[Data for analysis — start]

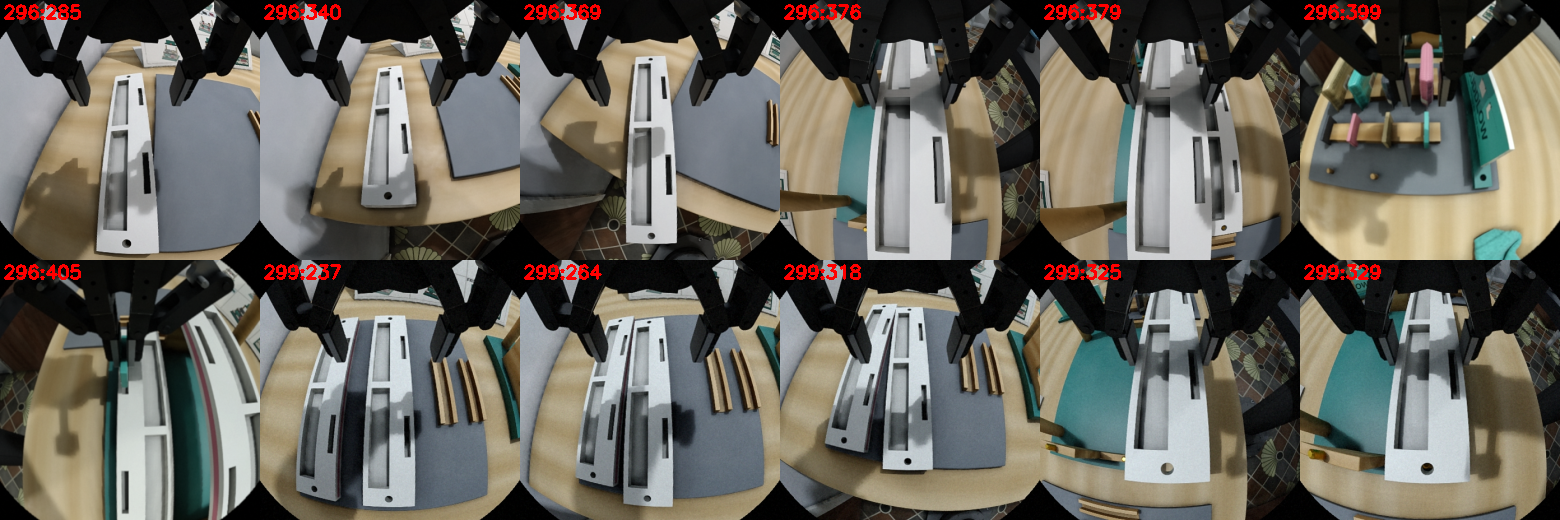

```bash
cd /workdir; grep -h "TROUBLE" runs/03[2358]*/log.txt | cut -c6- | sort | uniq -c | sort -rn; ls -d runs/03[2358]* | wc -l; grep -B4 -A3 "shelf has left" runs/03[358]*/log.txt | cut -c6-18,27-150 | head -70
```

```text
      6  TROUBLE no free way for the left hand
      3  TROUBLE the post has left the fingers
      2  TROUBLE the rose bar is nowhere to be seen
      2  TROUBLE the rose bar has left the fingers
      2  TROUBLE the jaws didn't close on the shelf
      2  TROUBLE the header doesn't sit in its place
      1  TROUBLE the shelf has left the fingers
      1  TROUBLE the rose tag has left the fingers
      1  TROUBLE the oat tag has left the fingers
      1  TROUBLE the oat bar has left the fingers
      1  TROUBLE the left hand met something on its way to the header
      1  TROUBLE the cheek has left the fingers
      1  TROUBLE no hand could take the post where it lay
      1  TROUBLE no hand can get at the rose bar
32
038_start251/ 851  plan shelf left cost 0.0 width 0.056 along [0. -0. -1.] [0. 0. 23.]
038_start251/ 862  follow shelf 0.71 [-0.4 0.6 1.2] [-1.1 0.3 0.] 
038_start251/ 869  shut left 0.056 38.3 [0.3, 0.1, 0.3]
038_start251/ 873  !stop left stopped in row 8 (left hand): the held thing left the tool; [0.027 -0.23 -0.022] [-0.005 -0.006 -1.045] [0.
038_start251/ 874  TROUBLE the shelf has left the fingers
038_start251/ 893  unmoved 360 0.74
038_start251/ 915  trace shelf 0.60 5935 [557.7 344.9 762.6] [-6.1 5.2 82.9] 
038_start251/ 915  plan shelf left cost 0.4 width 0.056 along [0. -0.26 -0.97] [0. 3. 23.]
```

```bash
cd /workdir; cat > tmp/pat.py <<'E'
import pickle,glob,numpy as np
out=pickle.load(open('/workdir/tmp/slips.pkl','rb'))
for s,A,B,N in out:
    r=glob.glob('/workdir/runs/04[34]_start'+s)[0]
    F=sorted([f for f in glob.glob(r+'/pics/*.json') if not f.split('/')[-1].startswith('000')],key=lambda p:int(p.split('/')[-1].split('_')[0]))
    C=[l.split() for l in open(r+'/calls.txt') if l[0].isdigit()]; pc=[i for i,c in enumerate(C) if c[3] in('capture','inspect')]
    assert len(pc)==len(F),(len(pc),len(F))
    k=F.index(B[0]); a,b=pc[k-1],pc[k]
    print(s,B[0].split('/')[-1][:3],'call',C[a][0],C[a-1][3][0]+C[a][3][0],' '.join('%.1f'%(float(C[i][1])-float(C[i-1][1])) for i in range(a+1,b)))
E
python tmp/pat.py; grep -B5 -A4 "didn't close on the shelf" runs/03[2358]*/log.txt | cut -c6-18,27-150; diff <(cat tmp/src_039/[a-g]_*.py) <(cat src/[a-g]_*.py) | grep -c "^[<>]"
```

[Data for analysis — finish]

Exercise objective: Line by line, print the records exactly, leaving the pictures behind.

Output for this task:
```bash
cd /workdir; grep -h "TROUBLE" runs/03[2358]*/log.txt | cut -c6- | sort | uniq -c | sort -rn; ls -d runs/03[2358]* | wc -l; grep -B4 -A3 "shelf has left" runs/03[358]*/log.txt | cut -c6-18,27-150 | head -70
```

```text
      6  TROUBLE no free way for the left hand
      3  TROUBLE the post has left the fingers
      2  TROUBLE the rose bar is nowhere to be seen
      2  TROUBLE the rose bar has left the fingers
      2  TROUBLE the jaws didn't close on the shelf
      2  TROUBLE the header doesn't sit in its place
      1  TROUBLE the shelf has left the fingers
      1  TROUBLE the rose tag has left the fingers
      1  TROUBLE the oat tag has left the fingers
      1  TROUBLE the oat bar has left the fingers
      1  TROUBLE the left hand met something on its way to the header
      1  TROUBLE the cheek has left the fingers
      1  TROUBLE no hand could take the post where it lay
      1  TROUBLE no hand can get at the rose bar
32
038_start251/ 851  plan shelf left cost 0.0 width 0.056 along [0. -0. -1.] [0. 0. 23.]
038_start251/ 862  follow shelf 0.71 [-0.4 0.6 1.2] [-1.1 0.3 0.] 
038_start251/ 869  shut left 0.056 38.3 [0.3, 0.1, 0.3]
038_start251/ 873  !stop left stopped in row 8 (left hand): the held thing left the tool; [0.027 -0.23 -0.022] [-0.005 -0.006 -1.045] [0.
038_start251/ 874  TROUBLE the shelf has left the fingers
038_start251/ 893  unmoved 360 0.74
038_start251/ 915  trace shelf 0.60 5935 [557.7 344.9 762.6] [-6.1 5.2 82.9] 
038_start251/ 915  plan shelf left cost 0.4 width 0.056 along [0. -0.26 -0.97] [0. 3. 23.]
```

```bash
cd /workdir; cat > tmp/pat.py <<'E'
import pickle,glob,numpy as np
out=pickle.load(open('/workdir/tmp/slips.pkl','rb'))
for s,A,B,N in out:
    r=glob.glob('/workdir/runs/04[34]_start'+s)[0]
    F=sorted([f for f in glob.glob(r+'/pics/*.json') if not f.split('/')[-1].startswith('000')],key=lambda p:int(p.split('/')[-1].split('_')[0]))
    C=[l.split() for l in open(r+'/calls.txt') if l[0].isdigit()]; pc=[i for i,c in enumerate(C) if c[3] in('capture','inspect')]
    assert len(pc)==len(F),(len(pc),len(F))
    k=F.index(B[0]); a,b=pc[k-1],pc[k]
    print(s,B[0].split('/')[-1][:3],'call',C[a][0],C[a-1][3][0]+C[a][3][0],' '.join('%.1f'%(float(C[i][1])-float(C[i-1][1])) for i in range(a+1,b)))
E
python tmp/pat.py; grep -B5 -A4 "didn't close on the shelf" runs/03[2358]*/log.txt | cut -c6-18,27-150; diff <(cat tmp/src_039/[a-g]_*.py) <(cat src/[a-g]_*.py) | grep -c "^[<>]"
```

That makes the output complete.